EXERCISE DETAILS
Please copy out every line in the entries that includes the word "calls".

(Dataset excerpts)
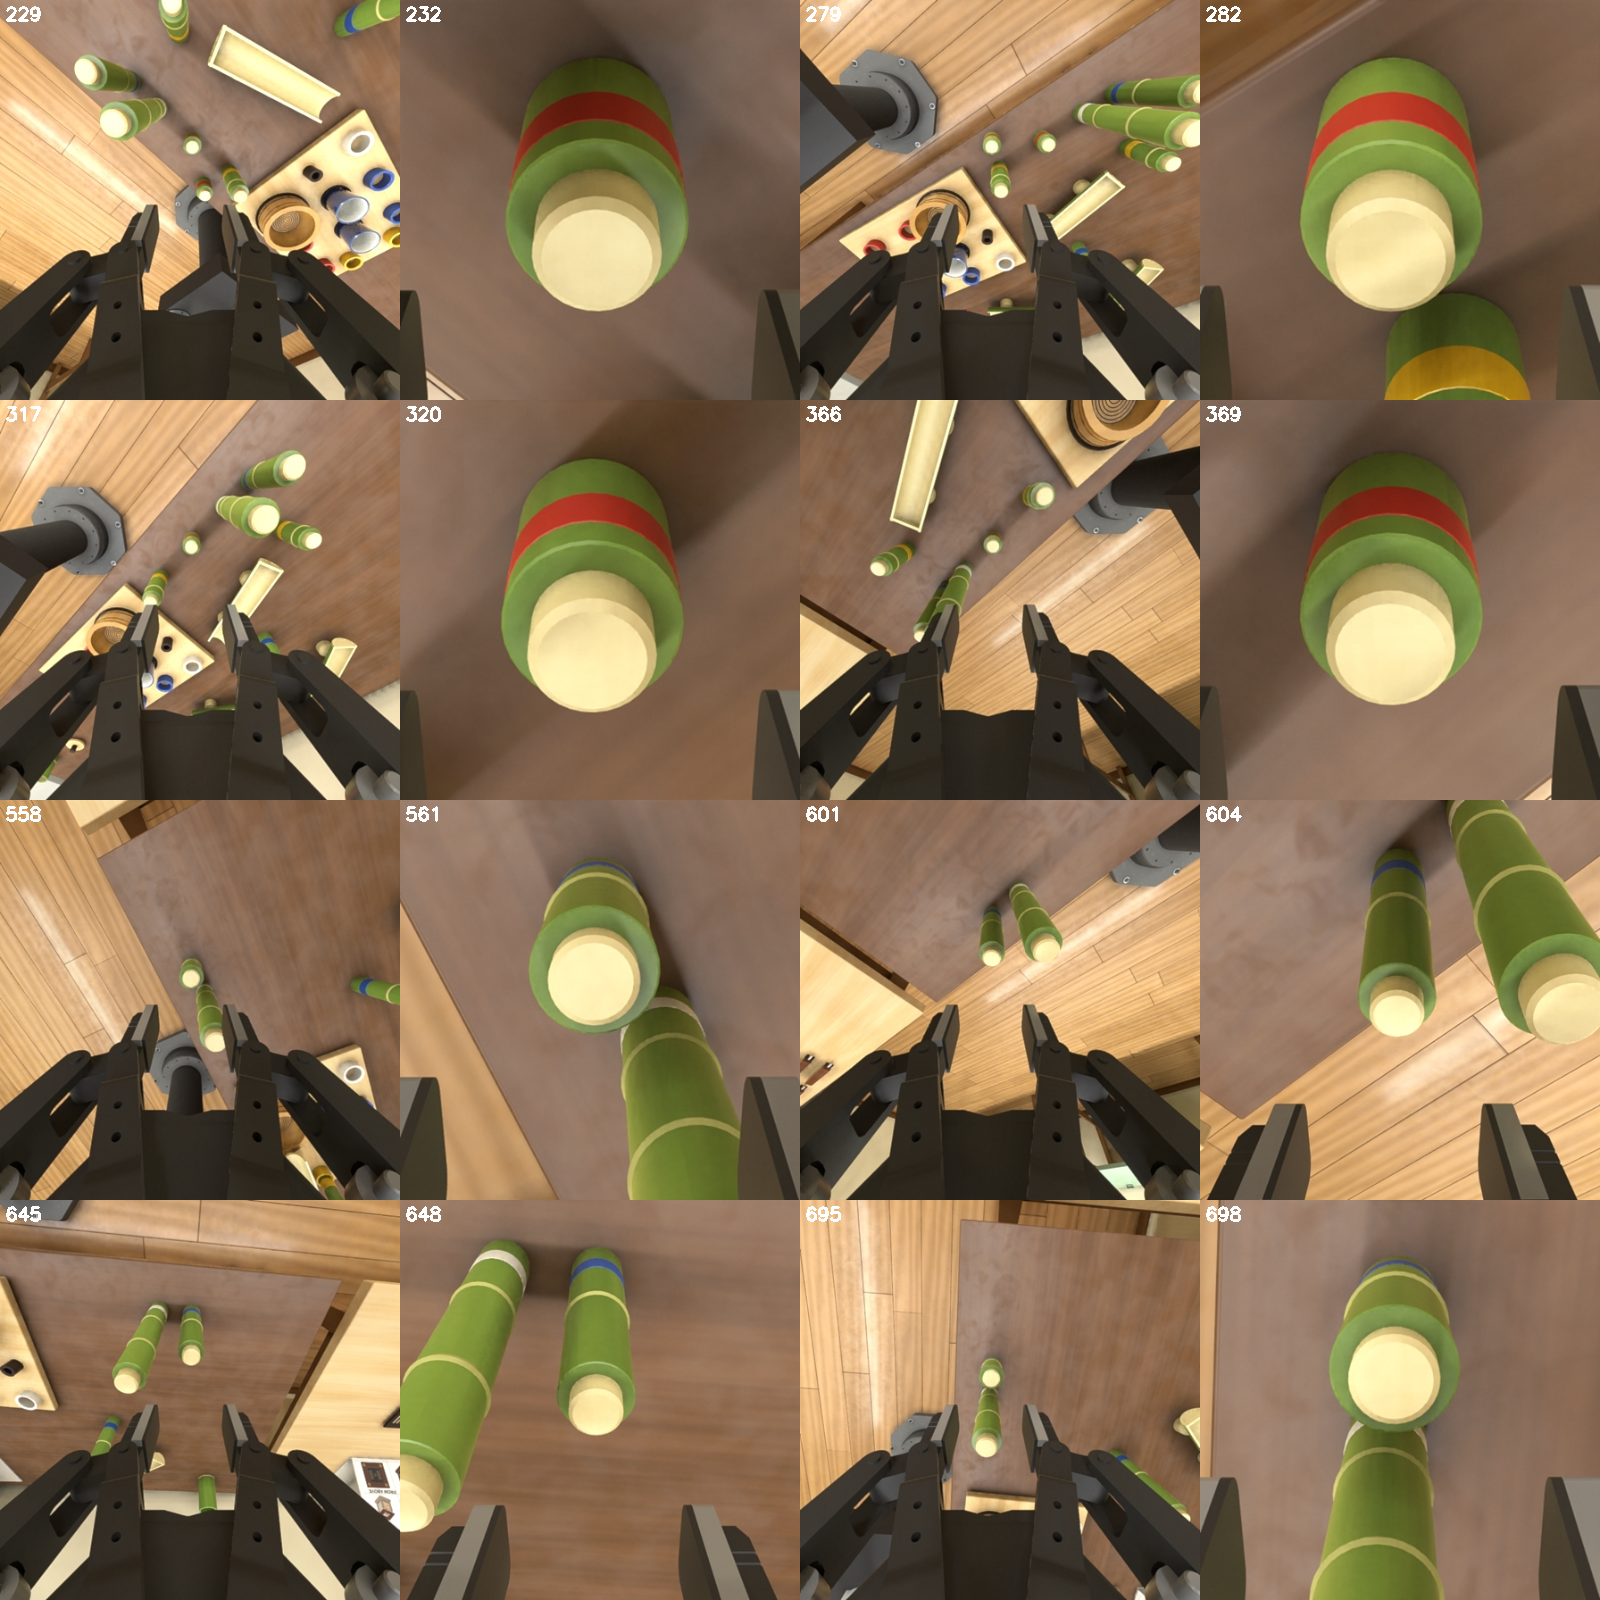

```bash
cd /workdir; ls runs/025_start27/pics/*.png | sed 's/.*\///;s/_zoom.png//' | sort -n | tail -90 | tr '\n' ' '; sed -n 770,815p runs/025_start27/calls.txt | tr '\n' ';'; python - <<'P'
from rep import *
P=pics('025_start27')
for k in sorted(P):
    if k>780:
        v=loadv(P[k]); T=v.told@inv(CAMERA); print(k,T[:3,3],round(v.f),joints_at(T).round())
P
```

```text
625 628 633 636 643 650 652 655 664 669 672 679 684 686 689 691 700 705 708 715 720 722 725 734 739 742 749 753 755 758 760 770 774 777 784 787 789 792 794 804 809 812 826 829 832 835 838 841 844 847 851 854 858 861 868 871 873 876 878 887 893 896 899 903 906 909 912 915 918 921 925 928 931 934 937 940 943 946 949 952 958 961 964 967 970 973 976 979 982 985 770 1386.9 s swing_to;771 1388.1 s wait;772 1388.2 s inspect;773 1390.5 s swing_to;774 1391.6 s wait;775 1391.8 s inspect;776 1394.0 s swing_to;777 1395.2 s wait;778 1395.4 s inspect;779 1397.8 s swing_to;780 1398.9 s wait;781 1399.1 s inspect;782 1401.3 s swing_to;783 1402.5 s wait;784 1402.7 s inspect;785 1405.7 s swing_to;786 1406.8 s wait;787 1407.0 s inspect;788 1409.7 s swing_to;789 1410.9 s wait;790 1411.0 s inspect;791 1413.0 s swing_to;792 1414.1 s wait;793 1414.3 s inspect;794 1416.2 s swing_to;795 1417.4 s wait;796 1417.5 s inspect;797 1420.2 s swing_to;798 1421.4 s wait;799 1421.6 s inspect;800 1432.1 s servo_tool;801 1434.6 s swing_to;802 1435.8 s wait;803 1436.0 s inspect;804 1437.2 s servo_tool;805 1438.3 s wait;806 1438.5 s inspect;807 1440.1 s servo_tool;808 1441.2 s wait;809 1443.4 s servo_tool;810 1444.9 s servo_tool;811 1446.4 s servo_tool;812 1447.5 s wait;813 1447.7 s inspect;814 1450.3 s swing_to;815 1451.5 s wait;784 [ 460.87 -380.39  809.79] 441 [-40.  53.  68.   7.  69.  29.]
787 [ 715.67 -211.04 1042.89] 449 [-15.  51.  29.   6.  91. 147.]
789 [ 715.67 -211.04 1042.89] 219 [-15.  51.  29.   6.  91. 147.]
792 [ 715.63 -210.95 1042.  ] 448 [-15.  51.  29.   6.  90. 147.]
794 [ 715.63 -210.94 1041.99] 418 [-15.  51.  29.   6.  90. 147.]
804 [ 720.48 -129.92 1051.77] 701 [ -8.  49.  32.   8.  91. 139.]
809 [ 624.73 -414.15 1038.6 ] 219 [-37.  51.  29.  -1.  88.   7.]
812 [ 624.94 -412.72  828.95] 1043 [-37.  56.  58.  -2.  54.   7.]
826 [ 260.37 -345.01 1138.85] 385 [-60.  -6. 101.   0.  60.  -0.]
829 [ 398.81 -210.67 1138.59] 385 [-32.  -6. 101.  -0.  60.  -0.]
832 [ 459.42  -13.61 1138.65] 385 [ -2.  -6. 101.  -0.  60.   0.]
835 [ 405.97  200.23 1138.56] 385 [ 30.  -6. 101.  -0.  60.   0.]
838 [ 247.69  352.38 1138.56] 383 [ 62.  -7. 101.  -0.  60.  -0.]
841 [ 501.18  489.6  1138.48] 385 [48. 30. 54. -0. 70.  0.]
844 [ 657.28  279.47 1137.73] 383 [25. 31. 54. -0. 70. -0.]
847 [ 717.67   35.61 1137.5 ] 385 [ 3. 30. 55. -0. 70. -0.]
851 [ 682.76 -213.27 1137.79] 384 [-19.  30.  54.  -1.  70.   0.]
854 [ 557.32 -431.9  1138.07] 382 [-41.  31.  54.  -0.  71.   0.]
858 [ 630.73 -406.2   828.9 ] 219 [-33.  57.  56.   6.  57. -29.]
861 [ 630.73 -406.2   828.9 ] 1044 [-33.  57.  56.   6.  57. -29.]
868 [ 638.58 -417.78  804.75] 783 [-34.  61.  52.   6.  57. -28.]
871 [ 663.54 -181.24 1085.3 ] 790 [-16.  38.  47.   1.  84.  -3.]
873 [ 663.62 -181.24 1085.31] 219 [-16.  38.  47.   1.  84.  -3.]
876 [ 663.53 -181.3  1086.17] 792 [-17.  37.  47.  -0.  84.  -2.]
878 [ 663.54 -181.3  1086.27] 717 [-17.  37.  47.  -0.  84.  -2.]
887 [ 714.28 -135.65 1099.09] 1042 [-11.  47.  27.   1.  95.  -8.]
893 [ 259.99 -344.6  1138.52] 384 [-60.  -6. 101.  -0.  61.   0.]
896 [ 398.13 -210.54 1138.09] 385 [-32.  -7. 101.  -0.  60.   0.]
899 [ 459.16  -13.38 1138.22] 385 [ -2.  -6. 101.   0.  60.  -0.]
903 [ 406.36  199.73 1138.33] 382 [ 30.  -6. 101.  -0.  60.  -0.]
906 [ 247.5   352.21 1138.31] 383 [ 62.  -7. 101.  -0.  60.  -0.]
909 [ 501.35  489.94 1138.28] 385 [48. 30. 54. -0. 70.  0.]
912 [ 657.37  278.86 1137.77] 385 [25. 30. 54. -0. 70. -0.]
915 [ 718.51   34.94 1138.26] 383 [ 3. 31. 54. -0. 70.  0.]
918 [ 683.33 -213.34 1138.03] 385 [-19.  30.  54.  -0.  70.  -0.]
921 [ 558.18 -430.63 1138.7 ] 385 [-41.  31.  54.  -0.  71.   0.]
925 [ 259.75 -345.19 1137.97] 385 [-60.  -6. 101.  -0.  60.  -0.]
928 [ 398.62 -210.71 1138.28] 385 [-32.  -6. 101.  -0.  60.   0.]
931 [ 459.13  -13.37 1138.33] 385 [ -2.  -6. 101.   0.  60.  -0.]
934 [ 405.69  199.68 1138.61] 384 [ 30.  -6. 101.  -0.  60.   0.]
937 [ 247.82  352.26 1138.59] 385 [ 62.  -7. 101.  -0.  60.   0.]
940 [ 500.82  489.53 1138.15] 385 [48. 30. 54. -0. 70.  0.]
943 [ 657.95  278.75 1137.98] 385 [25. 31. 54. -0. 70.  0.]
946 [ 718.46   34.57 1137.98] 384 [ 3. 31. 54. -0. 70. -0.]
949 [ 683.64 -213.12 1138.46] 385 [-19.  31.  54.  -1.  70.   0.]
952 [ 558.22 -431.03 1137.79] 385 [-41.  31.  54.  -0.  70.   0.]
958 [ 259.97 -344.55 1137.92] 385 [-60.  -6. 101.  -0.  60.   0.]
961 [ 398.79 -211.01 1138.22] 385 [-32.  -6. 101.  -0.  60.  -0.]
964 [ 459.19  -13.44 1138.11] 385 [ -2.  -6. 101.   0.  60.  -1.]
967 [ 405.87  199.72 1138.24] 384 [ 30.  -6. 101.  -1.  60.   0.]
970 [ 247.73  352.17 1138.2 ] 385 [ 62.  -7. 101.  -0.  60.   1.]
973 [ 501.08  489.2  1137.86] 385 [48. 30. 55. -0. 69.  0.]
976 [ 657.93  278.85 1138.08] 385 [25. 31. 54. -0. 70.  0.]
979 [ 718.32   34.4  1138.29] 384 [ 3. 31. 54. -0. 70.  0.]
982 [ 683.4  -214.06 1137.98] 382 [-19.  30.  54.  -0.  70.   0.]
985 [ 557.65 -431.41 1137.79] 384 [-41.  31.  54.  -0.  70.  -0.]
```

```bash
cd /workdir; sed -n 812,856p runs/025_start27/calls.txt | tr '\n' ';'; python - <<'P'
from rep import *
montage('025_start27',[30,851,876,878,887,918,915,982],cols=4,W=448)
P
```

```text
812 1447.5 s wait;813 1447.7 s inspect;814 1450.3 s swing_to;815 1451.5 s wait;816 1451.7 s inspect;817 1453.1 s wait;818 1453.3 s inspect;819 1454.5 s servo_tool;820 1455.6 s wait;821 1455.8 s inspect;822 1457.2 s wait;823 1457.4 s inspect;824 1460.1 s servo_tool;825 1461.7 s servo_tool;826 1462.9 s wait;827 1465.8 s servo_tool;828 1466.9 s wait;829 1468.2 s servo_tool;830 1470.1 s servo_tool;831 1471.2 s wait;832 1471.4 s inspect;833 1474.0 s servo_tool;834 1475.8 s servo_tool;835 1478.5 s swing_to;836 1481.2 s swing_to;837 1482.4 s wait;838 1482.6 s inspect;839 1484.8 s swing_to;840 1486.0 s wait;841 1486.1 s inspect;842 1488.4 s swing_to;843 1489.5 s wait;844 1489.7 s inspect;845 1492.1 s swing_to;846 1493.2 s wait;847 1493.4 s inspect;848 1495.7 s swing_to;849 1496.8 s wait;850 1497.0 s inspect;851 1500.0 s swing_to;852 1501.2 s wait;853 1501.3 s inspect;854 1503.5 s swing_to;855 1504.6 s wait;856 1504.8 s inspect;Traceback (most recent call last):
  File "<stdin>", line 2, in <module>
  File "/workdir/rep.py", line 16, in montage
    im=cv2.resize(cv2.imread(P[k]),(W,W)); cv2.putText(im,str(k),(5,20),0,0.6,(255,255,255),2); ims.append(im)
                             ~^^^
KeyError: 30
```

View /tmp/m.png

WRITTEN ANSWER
cd /workdir; ls runs/025_start27/pics/*.png | sed 's/.*\///;s/_zoom.png//' | sort -n | tail -90 | tr '\n' ' '; sed -n 770,815p runs/025_start27/calls.txt | tr '\n' ';'; python - <<'P'
cd /workdir; sed -n 812,856p runs/025_start27/calls.txt | tr '\n' ';'; python - <<'P'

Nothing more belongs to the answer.